If you have been riding a two wheeler for a while and change to a three wheeler you might bring a number of habits and expectations with you. Along with the change of moving to a trike come a few things you should be mindful of. When you are steering the beast in a corner or curve you are actually steering, (push on the right grip to turn left) virus leaning a motorcycle, (push right go right) so it’s important to hold back on blasting out of a curve until you can get the front wheel straight. Good trike practice maneuvers to learn how the front wheel can push would be practicing figure-eights, panic stops, quick turns, and even cranking the handlebars in both a hard right and a hard left while in motion, but at a slower speed.
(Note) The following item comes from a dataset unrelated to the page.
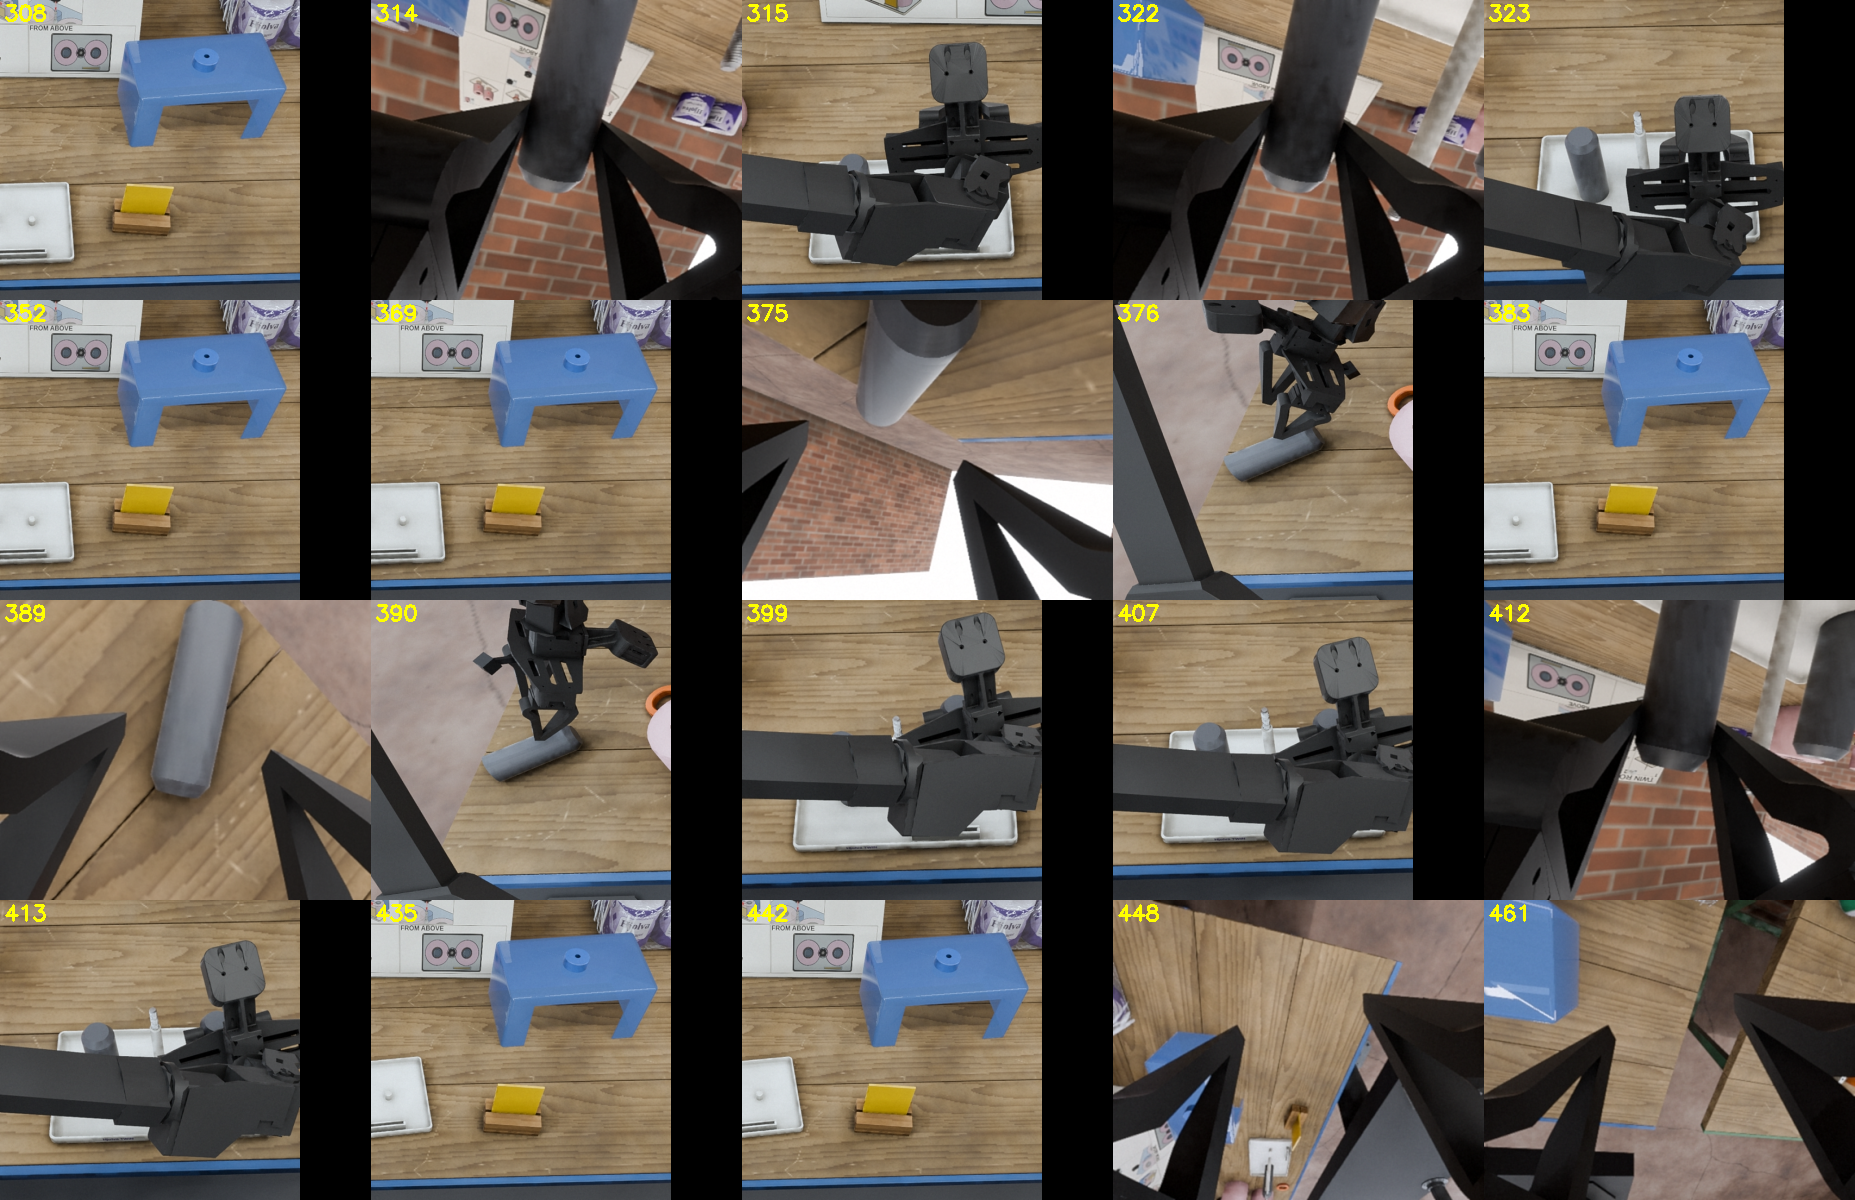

1. Never, ever, put your feet down. There are three wheels, you won't tip over. Be careful not to catch your feet under the floorboards or rear wheels – this not an enjoyable experience.
2. All units have a hand brake; remember to release it before moving out. Leaving the bike in gear will also keep the trike from rolling in most cases, but don’t count on it.
3. To determine the rear wheelbase of a trike, once seated, stretch out your arms, that's the width you must allow for when tooling down the highway or squeezing into a parking lot full of scooters.
4. A trike involves "direct steering." Point into the direction of travel, lock your outside elbow into the turn, and then slowly roll on the throttle through the turn - this differs from a two-wheeler where you counter steer and lean through a corner.
5. Use both front and rear brakes. On a two-wheeler, your rear brakes are 30 percent of your stopping power. On a trike two rear wheels mean twice the stopping power, so you don't want to override your front wheel. Practice panic stopping to get the feel of your machine.